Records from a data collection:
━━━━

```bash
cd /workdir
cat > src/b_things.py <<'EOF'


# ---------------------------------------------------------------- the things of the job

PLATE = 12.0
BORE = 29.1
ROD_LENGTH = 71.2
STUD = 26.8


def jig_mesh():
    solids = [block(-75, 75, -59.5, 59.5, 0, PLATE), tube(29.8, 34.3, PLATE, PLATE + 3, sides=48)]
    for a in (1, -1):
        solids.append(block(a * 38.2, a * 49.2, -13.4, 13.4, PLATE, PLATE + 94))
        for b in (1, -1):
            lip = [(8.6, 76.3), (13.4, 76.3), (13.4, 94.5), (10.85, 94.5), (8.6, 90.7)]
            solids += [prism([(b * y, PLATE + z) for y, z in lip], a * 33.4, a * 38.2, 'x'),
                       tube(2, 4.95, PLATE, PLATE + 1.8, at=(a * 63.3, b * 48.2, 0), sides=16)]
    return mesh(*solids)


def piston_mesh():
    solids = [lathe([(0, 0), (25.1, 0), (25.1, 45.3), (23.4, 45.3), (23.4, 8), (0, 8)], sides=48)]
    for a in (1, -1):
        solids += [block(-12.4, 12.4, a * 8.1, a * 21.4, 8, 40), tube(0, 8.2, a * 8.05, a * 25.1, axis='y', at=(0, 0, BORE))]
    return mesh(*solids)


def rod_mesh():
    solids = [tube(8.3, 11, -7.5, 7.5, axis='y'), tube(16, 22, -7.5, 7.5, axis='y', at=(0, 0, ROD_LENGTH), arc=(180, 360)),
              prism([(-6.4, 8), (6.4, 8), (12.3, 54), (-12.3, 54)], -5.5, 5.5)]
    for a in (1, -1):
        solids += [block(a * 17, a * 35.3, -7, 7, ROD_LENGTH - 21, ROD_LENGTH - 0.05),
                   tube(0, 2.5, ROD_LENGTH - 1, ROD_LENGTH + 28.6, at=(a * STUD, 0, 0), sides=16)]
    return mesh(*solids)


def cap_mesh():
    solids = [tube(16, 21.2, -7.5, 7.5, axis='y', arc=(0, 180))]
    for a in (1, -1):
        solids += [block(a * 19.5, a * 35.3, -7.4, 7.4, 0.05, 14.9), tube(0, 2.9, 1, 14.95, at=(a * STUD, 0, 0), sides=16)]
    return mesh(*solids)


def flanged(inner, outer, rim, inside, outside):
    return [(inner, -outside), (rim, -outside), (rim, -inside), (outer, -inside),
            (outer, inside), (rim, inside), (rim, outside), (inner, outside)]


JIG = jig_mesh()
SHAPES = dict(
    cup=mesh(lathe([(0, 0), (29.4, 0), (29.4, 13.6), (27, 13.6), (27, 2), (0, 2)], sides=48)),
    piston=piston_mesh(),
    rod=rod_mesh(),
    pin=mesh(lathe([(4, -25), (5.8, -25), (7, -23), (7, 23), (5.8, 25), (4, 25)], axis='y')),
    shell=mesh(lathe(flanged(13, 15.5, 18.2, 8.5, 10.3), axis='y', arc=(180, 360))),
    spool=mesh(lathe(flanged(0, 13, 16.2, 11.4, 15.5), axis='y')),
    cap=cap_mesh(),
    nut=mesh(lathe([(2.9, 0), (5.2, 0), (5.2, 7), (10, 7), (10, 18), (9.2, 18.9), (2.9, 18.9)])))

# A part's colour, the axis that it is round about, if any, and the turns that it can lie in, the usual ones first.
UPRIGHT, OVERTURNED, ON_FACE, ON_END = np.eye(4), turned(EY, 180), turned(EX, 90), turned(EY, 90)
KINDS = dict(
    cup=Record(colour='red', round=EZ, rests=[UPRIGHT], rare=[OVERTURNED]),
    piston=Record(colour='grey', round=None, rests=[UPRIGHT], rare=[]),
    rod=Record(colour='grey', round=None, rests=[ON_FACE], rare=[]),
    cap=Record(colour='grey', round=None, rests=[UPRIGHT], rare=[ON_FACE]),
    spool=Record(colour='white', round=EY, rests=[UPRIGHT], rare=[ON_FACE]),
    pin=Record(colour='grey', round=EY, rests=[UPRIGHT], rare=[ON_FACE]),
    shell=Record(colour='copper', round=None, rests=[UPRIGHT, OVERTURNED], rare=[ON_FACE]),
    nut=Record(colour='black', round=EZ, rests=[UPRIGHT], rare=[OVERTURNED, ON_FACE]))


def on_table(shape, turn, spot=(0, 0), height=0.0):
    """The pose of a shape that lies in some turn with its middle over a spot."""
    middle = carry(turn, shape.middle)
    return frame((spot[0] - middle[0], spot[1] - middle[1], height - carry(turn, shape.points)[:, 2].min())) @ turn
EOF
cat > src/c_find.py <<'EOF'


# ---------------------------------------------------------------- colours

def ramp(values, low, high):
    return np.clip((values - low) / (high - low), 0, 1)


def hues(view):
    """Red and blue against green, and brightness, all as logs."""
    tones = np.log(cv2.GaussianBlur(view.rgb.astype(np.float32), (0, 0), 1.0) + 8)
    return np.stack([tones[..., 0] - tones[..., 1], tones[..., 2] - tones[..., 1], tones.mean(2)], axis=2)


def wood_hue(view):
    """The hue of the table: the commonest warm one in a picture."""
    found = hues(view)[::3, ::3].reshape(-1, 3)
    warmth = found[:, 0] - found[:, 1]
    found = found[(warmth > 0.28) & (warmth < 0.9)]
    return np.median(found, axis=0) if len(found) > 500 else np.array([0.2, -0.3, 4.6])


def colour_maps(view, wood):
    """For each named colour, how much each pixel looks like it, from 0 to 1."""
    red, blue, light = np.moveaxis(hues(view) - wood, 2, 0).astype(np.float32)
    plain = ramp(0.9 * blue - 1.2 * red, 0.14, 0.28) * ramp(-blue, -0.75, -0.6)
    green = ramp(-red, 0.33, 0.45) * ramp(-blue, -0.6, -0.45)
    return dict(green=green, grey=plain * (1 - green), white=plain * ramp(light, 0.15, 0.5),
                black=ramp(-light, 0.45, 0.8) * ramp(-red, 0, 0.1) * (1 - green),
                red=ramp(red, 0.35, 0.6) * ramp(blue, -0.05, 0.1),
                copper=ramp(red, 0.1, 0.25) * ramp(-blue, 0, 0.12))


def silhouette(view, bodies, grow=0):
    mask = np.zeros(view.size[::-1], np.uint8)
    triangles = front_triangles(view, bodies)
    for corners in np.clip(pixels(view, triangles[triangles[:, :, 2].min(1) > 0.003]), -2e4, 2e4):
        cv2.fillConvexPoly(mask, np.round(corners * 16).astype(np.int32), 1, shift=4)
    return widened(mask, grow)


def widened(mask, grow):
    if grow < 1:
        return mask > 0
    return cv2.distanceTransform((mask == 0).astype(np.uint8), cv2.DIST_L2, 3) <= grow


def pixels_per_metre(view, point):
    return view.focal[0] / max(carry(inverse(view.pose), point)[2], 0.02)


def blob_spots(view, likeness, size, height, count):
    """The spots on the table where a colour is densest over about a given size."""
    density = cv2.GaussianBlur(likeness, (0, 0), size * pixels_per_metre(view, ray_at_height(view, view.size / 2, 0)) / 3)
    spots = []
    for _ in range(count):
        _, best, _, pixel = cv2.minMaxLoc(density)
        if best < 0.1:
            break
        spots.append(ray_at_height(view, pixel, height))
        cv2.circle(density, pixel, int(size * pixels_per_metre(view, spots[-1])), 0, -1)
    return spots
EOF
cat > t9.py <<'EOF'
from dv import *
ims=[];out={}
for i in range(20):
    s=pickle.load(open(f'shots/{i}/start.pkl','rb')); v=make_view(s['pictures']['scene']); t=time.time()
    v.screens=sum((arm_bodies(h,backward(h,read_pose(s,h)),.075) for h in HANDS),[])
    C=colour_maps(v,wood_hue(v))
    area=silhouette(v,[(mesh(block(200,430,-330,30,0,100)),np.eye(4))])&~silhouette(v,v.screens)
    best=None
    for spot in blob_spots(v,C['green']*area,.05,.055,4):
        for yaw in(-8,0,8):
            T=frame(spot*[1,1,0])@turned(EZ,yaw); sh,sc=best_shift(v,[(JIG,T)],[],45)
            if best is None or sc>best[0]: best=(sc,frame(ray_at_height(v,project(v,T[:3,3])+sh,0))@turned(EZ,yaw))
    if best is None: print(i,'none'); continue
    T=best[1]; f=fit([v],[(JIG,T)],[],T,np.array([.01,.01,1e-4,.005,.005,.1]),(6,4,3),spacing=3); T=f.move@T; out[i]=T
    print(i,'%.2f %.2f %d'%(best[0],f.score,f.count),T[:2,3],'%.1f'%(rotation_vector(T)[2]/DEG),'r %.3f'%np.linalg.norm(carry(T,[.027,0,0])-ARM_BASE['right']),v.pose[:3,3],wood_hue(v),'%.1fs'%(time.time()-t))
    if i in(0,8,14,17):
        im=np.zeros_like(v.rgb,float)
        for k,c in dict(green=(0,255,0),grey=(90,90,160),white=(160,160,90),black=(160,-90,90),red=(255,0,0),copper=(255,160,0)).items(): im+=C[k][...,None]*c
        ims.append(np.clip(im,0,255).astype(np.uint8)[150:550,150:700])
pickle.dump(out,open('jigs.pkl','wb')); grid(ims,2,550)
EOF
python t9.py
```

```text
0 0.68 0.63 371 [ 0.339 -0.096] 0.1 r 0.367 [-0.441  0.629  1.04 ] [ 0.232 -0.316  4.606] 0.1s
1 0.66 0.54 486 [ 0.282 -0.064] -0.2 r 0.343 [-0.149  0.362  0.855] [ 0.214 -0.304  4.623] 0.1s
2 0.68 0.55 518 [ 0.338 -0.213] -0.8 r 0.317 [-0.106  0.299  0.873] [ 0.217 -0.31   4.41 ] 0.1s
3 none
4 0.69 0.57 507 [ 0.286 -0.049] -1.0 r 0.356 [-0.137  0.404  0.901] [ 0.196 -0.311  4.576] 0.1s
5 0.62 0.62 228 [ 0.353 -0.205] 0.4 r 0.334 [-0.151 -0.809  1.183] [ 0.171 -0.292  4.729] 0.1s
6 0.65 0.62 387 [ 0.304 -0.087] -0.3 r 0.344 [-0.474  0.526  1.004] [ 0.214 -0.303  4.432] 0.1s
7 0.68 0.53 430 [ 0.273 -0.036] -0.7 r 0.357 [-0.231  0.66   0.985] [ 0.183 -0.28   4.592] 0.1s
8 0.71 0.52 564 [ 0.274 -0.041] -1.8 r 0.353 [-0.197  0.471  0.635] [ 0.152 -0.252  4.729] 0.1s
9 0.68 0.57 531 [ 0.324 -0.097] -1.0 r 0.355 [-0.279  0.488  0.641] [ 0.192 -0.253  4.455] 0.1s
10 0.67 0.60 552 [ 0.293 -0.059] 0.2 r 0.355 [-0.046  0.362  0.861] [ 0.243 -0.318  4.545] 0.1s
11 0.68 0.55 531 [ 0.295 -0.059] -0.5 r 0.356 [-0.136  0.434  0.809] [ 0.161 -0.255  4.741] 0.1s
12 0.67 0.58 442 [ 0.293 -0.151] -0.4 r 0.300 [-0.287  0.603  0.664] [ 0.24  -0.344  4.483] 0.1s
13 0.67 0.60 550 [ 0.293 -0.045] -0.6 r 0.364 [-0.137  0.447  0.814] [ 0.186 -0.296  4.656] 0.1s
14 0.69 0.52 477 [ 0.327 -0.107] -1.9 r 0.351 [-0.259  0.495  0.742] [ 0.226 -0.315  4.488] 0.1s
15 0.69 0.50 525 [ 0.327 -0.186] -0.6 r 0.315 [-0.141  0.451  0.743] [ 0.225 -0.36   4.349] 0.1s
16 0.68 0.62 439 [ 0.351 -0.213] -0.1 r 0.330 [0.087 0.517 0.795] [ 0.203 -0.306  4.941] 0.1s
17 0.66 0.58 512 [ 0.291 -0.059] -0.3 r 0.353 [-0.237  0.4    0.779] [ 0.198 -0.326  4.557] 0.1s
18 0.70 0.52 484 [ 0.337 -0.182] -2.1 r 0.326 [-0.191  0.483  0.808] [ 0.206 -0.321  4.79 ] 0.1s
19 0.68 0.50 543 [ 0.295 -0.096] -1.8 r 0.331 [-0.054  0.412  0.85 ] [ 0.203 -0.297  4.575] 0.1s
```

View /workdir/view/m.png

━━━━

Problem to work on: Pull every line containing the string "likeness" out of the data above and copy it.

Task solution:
def blob_spots(view, likeness, size, height, count):
    density = cv2.GaussianBlur(likeness, (0, 0), size * pixels_per_metre(view, ray_at_height(view, view.size / 2, 0)) / 3)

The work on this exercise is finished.